Operation and Maintenance Costs

  • Disinfection chemical supply - Chemicals will be required to dose disinfectants at target concentrations.
  • Coagulant chemical supply (optional) - If turbidity removal is required, chemicals will be required to achieve coagulation/removal.
  • Utilities - Power supply for pumps, on-site generators, or UV system.
  • Labor (for operation and maintenance) - Location and capacity of plant; facility requirements; PPE.
  • Equipment maintenance (e.g., pumps, UV lamps) - Regular maintenance of equipment per manufacturer specifications.

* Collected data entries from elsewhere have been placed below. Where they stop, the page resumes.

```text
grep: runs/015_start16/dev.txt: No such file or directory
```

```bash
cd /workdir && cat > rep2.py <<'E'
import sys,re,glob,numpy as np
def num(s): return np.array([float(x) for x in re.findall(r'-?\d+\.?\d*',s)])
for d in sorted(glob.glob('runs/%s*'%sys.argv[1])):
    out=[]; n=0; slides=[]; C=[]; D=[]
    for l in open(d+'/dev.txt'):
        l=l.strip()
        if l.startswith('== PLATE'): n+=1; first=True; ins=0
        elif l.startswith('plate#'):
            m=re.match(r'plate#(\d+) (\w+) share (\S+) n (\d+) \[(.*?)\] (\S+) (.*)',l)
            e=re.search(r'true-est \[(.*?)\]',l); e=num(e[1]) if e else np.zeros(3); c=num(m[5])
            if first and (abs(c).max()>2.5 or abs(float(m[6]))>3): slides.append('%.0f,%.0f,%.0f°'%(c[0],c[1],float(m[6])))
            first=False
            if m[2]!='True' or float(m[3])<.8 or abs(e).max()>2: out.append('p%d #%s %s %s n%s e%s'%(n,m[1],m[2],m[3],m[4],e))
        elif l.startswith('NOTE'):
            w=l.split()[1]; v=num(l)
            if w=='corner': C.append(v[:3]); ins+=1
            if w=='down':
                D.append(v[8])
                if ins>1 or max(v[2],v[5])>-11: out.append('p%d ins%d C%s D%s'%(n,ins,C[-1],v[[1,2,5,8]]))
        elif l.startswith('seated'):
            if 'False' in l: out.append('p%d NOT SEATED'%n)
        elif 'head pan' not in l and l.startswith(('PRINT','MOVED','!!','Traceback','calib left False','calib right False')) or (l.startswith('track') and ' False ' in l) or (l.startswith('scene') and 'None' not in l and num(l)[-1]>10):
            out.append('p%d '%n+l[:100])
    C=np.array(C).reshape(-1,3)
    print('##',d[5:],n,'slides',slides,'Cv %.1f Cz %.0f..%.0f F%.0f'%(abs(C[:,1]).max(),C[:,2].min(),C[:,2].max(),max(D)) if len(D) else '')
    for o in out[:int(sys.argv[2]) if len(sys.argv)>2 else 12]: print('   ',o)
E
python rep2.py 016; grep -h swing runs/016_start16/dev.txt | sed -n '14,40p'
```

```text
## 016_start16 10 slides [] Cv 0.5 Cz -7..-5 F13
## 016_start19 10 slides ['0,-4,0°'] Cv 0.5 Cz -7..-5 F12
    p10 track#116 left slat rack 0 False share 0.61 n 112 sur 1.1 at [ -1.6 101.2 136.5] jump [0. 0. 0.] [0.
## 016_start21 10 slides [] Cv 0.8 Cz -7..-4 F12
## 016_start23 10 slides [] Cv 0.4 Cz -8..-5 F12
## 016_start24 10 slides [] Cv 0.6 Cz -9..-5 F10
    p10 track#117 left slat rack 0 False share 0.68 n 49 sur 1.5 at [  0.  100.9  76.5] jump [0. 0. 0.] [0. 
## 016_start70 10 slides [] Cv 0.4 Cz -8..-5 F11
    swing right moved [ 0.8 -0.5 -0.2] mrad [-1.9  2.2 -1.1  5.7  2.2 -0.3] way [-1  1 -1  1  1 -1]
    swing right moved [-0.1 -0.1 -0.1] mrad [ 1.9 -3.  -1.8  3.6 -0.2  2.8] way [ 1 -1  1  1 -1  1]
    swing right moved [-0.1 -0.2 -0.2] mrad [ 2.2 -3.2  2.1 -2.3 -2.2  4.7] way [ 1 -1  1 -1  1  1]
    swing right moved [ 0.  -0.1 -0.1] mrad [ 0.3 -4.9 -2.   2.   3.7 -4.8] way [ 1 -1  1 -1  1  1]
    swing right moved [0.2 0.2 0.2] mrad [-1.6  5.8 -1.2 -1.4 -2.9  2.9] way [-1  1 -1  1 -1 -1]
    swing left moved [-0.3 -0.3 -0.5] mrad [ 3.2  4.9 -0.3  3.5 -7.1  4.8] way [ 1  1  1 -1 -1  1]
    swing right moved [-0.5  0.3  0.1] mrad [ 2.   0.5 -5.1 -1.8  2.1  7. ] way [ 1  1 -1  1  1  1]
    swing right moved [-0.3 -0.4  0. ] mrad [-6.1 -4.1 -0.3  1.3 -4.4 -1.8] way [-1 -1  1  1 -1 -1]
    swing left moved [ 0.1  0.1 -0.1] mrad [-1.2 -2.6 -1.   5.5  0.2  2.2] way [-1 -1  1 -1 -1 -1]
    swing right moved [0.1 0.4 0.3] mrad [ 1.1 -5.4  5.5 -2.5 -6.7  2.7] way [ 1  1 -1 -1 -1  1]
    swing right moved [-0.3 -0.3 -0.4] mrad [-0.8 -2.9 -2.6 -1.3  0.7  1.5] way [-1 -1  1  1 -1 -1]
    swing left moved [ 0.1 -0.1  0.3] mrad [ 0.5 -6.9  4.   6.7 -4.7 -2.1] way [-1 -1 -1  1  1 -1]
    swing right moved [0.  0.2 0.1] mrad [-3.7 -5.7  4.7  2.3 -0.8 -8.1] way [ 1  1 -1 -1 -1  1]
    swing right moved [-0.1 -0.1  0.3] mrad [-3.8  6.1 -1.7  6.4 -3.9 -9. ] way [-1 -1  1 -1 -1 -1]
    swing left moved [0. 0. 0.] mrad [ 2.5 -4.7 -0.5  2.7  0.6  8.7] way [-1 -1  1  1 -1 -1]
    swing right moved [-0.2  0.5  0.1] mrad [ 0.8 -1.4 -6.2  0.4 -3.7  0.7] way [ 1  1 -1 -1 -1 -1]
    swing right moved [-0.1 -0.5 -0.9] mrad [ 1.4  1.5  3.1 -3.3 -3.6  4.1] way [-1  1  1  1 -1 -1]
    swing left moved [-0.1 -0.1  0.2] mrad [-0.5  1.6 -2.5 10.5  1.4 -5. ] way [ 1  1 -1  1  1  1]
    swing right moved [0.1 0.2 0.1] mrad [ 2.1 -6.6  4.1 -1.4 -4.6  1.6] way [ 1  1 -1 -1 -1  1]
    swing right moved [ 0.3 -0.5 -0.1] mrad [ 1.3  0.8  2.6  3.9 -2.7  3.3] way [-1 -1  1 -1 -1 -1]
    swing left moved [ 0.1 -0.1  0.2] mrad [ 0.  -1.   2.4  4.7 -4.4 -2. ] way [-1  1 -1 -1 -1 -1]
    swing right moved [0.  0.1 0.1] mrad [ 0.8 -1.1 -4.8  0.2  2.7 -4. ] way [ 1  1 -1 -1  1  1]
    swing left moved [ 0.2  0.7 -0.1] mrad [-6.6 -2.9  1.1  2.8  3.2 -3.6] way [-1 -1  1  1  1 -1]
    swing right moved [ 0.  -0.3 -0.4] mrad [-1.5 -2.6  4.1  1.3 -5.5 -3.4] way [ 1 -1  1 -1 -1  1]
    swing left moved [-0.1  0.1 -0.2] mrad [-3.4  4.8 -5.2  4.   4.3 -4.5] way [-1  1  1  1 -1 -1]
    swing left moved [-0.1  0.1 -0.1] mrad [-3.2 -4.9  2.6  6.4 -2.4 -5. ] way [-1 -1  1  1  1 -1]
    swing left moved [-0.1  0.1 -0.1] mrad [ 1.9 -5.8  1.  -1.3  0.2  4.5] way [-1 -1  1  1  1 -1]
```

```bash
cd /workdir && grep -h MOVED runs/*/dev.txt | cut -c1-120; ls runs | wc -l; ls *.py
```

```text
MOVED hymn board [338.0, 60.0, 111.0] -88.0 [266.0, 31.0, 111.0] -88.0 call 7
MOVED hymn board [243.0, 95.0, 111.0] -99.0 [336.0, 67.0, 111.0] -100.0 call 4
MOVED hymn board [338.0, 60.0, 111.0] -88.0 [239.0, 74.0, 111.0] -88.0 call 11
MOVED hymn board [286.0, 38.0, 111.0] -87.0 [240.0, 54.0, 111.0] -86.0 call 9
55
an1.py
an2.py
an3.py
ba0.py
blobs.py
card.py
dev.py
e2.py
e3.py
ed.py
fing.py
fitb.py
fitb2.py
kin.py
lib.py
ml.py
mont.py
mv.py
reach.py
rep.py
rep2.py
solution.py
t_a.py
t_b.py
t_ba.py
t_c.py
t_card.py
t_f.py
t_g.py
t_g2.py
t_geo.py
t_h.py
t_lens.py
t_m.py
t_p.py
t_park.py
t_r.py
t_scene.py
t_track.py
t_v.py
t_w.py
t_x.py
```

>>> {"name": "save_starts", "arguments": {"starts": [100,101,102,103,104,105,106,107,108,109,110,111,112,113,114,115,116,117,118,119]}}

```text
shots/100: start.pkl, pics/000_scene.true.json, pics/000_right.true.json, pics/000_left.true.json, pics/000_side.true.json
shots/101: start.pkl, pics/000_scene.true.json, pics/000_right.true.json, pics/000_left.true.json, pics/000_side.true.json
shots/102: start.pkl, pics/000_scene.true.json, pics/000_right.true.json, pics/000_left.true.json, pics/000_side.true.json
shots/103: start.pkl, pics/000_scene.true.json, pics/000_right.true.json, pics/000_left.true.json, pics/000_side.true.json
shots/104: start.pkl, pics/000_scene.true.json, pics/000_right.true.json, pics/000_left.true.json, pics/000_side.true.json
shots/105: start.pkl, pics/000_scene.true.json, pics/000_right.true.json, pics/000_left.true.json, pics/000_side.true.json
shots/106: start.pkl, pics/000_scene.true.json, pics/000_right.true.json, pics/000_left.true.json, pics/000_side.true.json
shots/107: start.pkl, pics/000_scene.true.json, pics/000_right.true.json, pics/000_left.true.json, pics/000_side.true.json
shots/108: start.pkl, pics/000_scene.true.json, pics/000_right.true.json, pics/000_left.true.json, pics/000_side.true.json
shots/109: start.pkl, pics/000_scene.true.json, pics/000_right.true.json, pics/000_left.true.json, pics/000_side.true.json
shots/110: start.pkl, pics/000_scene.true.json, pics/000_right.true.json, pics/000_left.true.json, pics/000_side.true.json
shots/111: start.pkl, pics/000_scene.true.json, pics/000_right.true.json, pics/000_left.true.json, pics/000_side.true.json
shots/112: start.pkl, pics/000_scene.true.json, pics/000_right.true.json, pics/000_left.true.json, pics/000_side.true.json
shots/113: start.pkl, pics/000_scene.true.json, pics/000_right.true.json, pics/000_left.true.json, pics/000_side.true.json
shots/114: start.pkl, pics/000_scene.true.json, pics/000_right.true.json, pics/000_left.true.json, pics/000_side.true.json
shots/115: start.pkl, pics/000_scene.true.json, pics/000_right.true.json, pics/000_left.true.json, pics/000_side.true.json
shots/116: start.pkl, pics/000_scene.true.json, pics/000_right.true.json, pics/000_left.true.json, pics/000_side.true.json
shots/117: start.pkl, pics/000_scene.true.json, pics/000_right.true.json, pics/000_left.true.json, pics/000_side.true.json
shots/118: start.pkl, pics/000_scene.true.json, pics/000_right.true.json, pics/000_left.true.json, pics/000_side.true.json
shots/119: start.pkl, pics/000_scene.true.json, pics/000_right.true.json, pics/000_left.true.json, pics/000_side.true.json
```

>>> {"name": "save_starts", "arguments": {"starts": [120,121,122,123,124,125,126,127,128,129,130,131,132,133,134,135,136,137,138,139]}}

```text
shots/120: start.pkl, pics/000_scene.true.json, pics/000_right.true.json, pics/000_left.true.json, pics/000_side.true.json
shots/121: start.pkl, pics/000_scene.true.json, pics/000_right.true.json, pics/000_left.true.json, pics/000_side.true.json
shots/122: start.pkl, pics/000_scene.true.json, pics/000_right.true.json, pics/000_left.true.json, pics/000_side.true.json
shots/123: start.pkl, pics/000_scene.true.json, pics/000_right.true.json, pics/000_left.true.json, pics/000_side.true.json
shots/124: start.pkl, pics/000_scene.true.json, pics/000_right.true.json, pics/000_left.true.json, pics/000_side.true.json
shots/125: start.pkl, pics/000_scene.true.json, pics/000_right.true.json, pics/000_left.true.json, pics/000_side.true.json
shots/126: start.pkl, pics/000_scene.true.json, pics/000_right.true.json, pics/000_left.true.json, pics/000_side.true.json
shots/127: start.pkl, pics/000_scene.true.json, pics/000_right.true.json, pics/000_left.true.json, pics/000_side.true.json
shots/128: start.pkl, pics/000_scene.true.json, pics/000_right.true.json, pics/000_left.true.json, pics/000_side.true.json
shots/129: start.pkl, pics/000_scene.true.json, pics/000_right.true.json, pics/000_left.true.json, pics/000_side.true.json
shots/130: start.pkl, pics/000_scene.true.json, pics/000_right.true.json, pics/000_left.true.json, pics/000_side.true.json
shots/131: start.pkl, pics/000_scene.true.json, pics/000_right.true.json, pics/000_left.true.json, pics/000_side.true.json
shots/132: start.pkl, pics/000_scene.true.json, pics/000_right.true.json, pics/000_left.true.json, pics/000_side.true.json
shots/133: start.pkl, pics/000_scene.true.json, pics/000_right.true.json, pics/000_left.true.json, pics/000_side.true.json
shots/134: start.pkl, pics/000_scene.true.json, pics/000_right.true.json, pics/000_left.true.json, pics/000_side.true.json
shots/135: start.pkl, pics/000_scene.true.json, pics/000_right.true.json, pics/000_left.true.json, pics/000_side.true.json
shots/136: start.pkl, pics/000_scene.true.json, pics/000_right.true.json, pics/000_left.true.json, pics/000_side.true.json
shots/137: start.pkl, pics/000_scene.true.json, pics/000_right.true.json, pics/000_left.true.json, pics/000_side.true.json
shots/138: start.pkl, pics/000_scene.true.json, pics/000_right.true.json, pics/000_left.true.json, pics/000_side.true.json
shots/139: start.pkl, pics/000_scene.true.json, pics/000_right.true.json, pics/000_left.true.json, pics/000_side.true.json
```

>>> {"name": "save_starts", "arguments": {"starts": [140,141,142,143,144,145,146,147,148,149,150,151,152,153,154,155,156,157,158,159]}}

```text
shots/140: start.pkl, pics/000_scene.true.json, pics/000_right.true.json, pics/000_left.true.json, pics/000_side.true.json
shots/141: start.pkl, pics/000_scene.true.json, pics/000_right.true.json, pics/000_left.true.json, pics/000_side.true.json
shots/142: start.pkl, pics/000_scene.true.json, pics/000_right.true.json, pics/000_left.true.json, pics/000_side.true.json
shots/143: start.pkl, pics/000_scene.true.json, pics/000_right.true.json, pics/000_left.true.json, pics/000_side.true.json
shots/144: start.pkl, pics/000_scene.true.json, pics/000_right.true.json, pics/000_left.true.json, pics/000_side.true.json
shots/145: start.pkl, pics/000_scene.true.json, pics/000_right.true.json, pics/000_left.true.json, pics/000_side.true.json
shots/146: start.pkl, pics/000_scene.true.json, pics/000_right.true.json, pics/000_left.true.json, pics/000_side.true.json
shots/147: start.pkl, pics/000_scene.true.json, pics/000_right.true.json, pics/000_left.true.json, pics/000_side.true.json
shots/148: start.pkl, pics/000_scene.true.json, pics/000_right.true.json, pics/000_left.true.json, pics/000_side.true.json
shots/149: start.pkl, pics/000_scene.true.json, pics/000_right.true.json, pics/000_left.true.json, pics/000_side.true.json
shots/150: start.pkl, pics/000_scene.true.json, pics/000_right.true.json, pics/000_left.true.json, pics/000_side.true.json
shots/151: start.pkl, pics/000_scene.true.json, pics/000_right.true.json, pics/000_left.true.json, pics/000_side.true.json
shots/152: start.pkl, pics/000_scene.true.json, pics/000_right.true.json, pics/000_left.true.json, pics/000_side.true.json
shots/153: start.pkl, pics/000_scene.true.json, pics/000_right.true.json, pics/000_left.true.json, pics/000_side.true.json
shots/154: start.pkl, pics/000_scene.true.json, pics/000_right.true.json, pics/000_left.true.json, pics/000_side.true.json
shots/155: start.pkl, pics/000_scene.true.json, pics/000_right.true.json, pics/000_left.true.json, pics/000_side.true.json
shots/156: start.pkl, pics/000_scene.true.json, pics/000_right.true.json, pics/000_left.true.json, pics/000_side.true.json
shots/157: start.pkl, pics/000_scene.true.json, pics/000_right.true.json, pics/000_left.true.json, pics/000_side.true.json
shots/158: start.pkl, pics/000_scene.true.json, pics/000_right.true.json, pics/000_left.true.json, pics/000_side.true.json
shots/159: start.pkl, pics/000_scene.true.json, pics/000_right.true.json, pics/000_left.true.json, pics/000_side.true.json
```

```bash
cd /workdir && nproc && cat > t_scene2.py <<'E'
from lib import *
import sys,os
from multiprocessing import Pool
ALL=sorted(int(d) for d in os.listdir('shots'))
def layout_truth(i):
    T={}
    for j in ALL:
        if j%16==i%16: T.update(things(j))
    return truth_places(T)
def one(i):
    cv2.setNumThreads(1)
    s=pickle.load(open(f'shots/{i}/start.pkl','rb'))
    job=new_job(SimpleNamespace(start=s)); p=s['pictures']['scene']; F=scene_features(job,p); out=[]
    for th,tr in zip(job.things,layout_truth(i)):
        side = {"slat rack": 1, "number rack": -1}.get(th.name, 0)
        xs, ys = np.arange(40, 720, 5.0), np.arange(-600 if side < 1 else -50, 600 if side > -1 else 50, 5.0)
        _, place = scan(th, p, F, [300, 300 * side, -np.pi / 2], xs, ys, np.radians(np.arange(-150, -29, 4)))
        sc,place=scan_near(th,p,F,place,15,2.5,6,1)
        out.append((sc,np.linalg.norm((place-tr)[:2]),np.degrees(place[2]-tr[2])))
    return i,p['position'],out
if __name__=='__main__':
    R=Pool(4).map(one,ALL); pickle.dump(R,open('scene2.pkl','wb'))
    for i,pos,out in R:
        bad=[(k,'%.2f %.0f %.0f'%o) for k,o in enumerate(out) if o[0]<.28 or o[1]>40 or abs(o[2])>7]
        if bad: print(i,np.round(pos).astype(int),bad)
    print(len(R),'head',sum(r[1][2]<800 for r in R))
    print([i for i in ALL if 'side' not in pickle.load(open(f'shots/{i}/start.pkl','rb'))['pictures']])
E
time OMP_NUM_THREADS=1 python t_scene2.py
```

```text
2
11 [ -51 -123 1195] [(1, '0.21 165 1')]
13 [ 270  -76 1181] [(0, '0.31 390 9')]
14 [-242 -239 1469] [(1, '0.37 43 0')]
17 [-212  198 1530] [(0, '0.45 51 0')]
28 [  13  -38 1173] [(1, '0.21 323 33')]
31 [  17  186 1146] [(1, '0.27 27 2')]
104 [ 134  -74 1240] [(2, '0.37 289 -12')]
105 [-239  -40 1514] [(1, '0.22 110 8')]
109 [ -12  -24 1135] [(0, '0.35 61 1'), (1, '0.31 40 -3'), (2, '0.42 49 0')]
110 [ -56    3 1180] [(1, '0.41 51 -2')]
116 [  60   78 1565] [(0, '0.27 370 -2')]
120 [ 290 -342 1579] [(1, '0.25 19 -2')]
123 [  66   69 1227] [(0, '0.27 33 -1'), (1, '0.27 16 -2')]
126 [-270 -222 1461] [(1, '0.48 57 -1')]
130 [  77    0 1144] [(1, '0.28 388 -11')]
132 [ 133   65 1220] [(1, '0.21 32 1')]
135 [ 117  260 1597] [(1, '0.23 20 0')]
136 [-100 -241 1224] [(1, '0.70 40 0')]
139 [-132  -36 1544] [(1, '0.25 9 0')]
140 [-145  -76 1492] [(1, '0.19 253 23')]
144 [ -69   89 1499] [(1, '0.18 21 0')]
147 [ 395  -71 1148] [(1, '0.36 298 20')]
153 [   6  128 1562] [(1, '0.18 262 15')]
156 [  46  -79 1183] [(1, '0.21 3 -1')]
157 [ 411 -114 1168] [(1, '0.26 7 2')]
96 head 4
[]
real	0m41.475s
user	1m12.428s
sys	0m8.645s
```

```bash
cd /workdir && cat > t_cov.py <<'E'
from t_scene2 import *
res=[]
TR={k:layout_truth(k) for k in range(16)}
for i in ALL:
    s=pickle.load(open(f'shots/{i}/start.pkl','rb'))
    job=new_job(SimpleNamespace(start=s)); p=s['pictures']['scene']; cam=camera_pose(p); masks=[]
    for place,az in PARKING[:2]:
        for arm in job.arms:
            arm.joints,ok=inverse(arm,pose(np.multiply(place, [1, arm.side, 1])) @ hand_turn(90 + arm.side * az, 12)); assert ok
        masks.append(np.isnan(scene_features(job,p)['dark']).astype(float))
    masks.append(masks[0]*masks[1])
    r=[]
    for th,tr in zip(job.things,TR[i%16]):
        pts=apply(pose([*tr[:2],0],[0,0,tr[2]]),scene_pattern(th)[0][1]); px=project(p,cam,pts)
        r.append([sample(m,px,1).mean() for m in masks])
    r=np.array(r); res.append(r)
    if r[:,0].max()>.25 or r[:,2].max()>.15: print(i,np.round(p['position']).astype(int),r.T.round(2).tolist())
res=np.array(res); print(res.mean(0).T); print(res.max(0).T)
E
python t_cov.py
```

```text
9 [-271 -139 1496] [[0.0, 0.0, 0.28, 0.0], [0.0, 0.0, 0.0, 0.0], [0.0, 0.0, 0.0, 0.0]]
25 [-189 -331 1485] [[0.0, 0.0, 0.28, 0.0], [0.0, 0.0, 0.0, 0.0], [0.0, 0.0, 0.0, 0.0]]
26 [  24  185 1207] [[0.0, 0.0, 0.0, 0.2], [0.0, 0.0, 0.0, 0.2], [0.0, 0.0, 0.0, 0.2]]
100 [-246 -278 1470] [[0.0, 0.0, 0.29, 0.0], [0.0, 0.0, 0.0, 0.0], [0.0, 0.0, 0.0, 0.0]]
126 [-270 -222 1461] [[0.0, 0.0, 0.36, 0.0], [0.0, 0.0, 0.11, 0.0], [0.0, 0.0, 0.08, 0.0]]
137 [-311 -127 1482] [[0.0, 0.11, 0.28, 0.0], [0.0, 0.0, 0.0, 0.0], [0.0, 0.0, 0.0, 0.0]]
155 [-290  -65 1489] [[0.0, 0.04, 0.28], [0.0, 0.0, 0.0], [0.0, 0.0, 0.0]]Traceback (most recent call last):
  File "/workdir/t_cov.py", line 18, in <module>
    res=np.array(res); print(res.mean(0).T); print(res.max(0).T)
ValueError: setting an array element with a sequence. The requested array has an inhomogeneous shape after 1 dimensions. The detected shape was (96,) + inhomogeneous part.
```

The list above highlights those cost dependencies specific to disinfection technologies. Click here for a general discussion on costing which includes definitions and repetitive costs for remediation technologies. A project-specific cost estimate can be obtained using an integrated cost-estimating application such as RACER® or consulting with a subject matter expert.

Duration

Disinfection is an ongoing and continuous process. It is required as long as the source water is being supplied for beneficial reuse.

Implementability Considerations

  • Chlorine can promote the formation of halogenated DBPs, which have adverse health effects at high levels in drinking water.
  • Other byproducts such as N-nitrosodimethylamine with chloramination, chlorite/chlorate with chlorine dioxide, and bromate with ozone may be formed in the treated water and can have adverse health effects at high levels in drinking water.
  • Residual levels of disinfection do not form in ozone and ultraviolet systems.
  • Ozone or ultraviolet treatment can be used if pathogens are resistant to chlorine (such as Cryptosporidium).
  • Proper PPE and health and safety measures must be followed for storage and handling of chemical oxidants (EPA, 2016b).

Resources

AEPA. Alternative Disinfectants and Oxidants Guidance Manual (1999)
Provides technical data and engineering information on disinfectants other than chlorine.

EPA. Ultraviolet Disinfection Guidance Manual (2006)
Provides technology background information on UV light, microbial response to UV light, and UV reactors.

EPA. Comprehensive Surface Water Treatment Rules Quick Reference Guide: Systems Using Conventional or Direct Filtration (2010)
Provides guidance on turbidity removal via filtration processes.

EPA. National Primary Drinking Water Regulations: Microorganisms (2016a)
A table of microorganisms, treatment goals, potential health effects, and sources of contamination.

EPA. Drinking Water Treatability Database (2016b)
Presents technology information on the control of contaminants in drinking water.

Song, K., Mohseni, M., and F. Taghipour. Application of Ultraviolet Light-Emitting Diodes (UV-LEDs) for Water Disinfection: A Review. Water Resources 94: 341-349. (2016)
Reviews the use of UV-LED compared to traditional UV mercury lamps.